Things That Tell You You're Not In Kansas Any More: the shower. My mother's shower has two settings, Lukewarm and Too Hot. You have no idea how grumpy I become when deprived of my righteous daily quotient of standing under hot water, therapising.

Some of the grump may also be because the exigencies of the French experience caused me, as a stress control measure, to descend to reading The Da Vinci Code, a copy of which my father had lying around the house for no adequately defined reason. Dear gods. I expected it to be bad, but not that bad. As I have mentioned in the past, skimming the first paragraph of the novel in a bookstore caused me active and violent pain. I have to say, I stand firmly by my initial judgement: that's incompetent mutated journalese if ever I saw it. Nonetheless I slogged through to the end, driven mostly by a sort of masochistic curiosity to see if it kept to its high standards of dreckness throughout. Yup.

The language, of course, is dreadful - see the earlier post for links to the Language Log dissection, which is entertainingly rude. The narrative, if anything, is worse. I expected the book to be the usual mindless thriller, leavened with a bit of entertaining paranoid conspiracy theory and pop mythology. It wasn't even that. It has absolutely no sense of pace: its slow, lame, stumbling plot telegraphs its "twists" and "reveals" so far in advance that you're bored by the time they actually arrive, and takes about the first third of the book to cover about two hours, in unnecessary detail including lots of statistics no-one cares about. This man wouldn't know a description if it wrote adjectives up his leg with a soldering iron. He thinks it's all about numbers and historical architecture. He only avoids the unnecessary detail when describing actual characters, who are sort of semi-animated cardboard cutouts with big red circles drawn around their most clichéd traits. And the mythology. Dear gods, the mythology. It's a half-baked, half-witted, half-arsed concatenation of random symbolism tied together with fetid string and a loopy, amoebic and deeply suspect feminism which is heartily stomped by the story. It's an offense to good conspiracy theory, frankly.

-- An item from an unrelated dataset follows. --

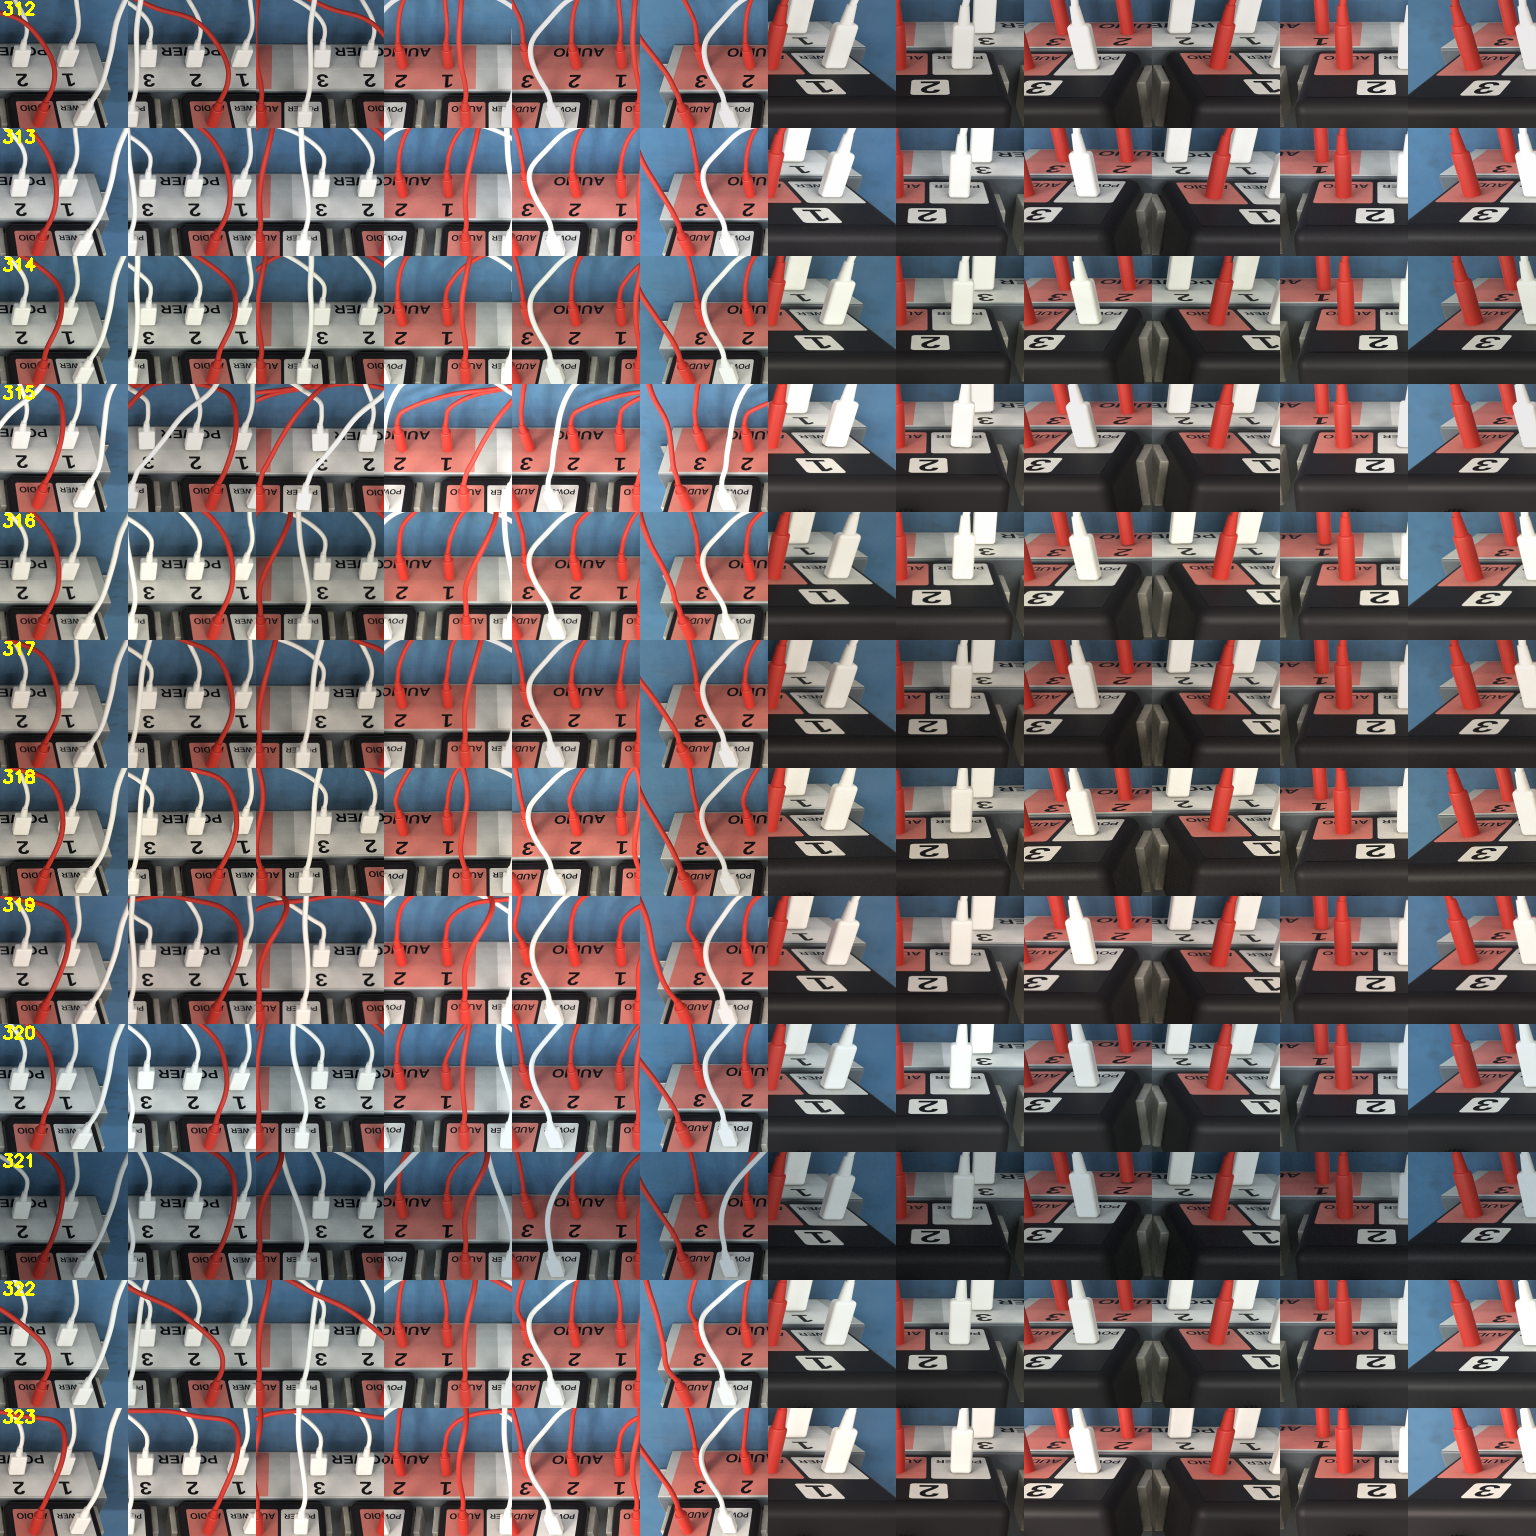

There are three major pop literary blockbusters in the last few years: Harry Potter, the Da Vinci Code, and Twilight. Despite the emotional scarring I'm glad I've actually now read all three, so I can say with authority that they're all bad, but in fact Harry Potter isn't as bad as the other two. On the whole, Dan Brown is also a worse writer than Stephanie Meyer, and what are the odds of that?

[identity profile] wolverine-nun.livejournal.com 2009-04-11 06:42 am (UTC)(link)
I read another Dan Brown, can't recall the name right now, but mildly enjoyed it. Yes, it was bad, but it sort of rolled along in a way that carried me with it. The science was quite astonishingly bad, though. Really very very bad.

[identity profile] extemporanea.livejournal.com 2009-04-11 07:03 am (UTC)(link)
That's what blindsided me: I expected to be carried along, and simply wasn't. I think the science (cryptography, in this case) was also astonishingly bad in this one, but I don't know enough about it to generate more than a feeling of wild unease every time they start spouting off about codes. I am now re-reading Cryptonomicon by way of taking the bad taste out of my mouth.

[identity profile] bronchitikat.livejournal.com 2009-04-11 08:07 am (UTC)(link)
Says something that an intelligent woman can come up with such a critique of the book, while most other people raved about it & Hollywood turned it into a blockbuster.

I mean, I know entering a theatre means 'suspend your disbelief by the handles it comes with' - but if it's truly that bad, what does that say about the majority of the book-reading (ok, book-buying) & film-going public?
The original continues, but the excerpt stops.